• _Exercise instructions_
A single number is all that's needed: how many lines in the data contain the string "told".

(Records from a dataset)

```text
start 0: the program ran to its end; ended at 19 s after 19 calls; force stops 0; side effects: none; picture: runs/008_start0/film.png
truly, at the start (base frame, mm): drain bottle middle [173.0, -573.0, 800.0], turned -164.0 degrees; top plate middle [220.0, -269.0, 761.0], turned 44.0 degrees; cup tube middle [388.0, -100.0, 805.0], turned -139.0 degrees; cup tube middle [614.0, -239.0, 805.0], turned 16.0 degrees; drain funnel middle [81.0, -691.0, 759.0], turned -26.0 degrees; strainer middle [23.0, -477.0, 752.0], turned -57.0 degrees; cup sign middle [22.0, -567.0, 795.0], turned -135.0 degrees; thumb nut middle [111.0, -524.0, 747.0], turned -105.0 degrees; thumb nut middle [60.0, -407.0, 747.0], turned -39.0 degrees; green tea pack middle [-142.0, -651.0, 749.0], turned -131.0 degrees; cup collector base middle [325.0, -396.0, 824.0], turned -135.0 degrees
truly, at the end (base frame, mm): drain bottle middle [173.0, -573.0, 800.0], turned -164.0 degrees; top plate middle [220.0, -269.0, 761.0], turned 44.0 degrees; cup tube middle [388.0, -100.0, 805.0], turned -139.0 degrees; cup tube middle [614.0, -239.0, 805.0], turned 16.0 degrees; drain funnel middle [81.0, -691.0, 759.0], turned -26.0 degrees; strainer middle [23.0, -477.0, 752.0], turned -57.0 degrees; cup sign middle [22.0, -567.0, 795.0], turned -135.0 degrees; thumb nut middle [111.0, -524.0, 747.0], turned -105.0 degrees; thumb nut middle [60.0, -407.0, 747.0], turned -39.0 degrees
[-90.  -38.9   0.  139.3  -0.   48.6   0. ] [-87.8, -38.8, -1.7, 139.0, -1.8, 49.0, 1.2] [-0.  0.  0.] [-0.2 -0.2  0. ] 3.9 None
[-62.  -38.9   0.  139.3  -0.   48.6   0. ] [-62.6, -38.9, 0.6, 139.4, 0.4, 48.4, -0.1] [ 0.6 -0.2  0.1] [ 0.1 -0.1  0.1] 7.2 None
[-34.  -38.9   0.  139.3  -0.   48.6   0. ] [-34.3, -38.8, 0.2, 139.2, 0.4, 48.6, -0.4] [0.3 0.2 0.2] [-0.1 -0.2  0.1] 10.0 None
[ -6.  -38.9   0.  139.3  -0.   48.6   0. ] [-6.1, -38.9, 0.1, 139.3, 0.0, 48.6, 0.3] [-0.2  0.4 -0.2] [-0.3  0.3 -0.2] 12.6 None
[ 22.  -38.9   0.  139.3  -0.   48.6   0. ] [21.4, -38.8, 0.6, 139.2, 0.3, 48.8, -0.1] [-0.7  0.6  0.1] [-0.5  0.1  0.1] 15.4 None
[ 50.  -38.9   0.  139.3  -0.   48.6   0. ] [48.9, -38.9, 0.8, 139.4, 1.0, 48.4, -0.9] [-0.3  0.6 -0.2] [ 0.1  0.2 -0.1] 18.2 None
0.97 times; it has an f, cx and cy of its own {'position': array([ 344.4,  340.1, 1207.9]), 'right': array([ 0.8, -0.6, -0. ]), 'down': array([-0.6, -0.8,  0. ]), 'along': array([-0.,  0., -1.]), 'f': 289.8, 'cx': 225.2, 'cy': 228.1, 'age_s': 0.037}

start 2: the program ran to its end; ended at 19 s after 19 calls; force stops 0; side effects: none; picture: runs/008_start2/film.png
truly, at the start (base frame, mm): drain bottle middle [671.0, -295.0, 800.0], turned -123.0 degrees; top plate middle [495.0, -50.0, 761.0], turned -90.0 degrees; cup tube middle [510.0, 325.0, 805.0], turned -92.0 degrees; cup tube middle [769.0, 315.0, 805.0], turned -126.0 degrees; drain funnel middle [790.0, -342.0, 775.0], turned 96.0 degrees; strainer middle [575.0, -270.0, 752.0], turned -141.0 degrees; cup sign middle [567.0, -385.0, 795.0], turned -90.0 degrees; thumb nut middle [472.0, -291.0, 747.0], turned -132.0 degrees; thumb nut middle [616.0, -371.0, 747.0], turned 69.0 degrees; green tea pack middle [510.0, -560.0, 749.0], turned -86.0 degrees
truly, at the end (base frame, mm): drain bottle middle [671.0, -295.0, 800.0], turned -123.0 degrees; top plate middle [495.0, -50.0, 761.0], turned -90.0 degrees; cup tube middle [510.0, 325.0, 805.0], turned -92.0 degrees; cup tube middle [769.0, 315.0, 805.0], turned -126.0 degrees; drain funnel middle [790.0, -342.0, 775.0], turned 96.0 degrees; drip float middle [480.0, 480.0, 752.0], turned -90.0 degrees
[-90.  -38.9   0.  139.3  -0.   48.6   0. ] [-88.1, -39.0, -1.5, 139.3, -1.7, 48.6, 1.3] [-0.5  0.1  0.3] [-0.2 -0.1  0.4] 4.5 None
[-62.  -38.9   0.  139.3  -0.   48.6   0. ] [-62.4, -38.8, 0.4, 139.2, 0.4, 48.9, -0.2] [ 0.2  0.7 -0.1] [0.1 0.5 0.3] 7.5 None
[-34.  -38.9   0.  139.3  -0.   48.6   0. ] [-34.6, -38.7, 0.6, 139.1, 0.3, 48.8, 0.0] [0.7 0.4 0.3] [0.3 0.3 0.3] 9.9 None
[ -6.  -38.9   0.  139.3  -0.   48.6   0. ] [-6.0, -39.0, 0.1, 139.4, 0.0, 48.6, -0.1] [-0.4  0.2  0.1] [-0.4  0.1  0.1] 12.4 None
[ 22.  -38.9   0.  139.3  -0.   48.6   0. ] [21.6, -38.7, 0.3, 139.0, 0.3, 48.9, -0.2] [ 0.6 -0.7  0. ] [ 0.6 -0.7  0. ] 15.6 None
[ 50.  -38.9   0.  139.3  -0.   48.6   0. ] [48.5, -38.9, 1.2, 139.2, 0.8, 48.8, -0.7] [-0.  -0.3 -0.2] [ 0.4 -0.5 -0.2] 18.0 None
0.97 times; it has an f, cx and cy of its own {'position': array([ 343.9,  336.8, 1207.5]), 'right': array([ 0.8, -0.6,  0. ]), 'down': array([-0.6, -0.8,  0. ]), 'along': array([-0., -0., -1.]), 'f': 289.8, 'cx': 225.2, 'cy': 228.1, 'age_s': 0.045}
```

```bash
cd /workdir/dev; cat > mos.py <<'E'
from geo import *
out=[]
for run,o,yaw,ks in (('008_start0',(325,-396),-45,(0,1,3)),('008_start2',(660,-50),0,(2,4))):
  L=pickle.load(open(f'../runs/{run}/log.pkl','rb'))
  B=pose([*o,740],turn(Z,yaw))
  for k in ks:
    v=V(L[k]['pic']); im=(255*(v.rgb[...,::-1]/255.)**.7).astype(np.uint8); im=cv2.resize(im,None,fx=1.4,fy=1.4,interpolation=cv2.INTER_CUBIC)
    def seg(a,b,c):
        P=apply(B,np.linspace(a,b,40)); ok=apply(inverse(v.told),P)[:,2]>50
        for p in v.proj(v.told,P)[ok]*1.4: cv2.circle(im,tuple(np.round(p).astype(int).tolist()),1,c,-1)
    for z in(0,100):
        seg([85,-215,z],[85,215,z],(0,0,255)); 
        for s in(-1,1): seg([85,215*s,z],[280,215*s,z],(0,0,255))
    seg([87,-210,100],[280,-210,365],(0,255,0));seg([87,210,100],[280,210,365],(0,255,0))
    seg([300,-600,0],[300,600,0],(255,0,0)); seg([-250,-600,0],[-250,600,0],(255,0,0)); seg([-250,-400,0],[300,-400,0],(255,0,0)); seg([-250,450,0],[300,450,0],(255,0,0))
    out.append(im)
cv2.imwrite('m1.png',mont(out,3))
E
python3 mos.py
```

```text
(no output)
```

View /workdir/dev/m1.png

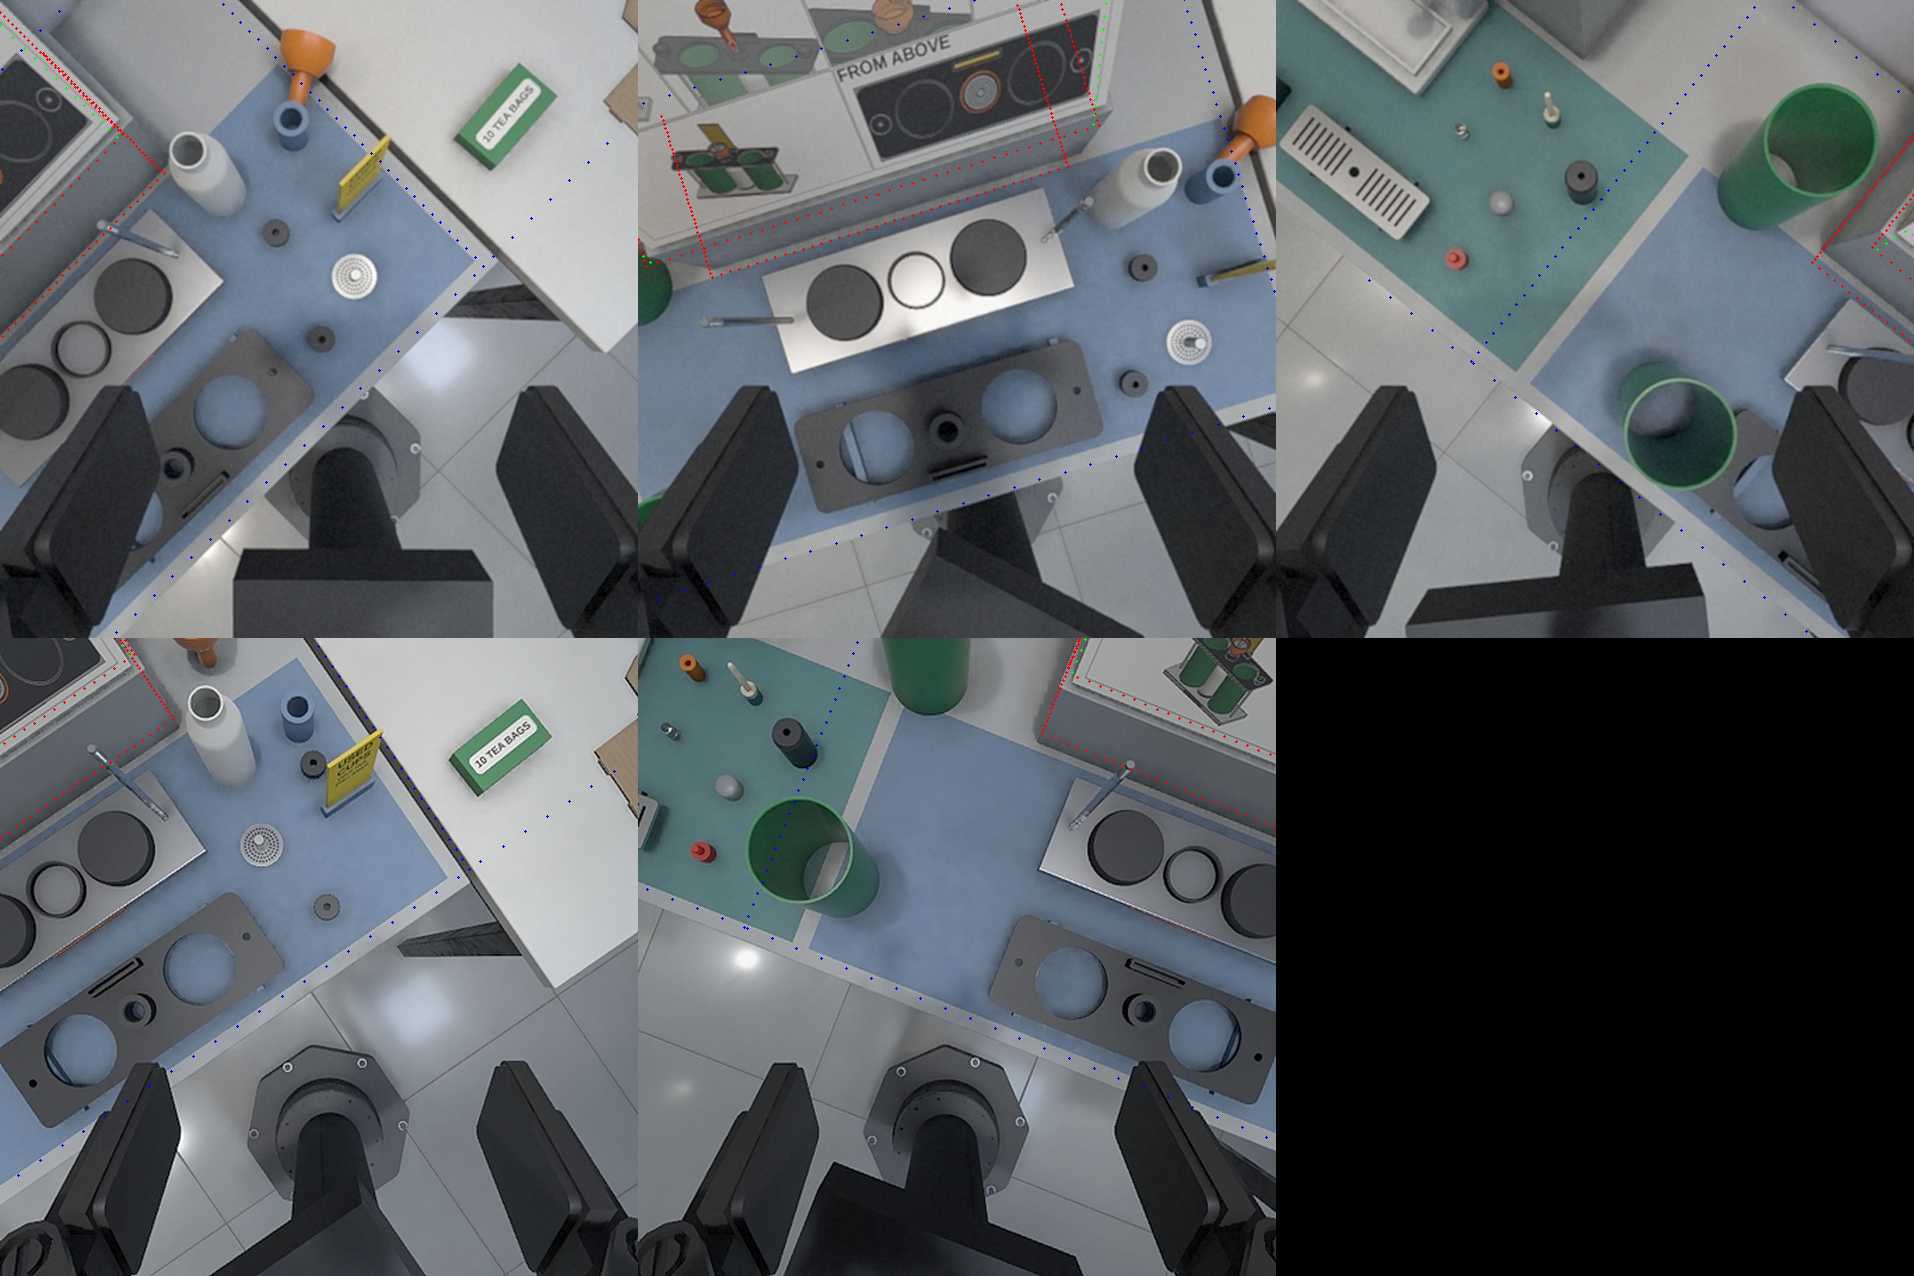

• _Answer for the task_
2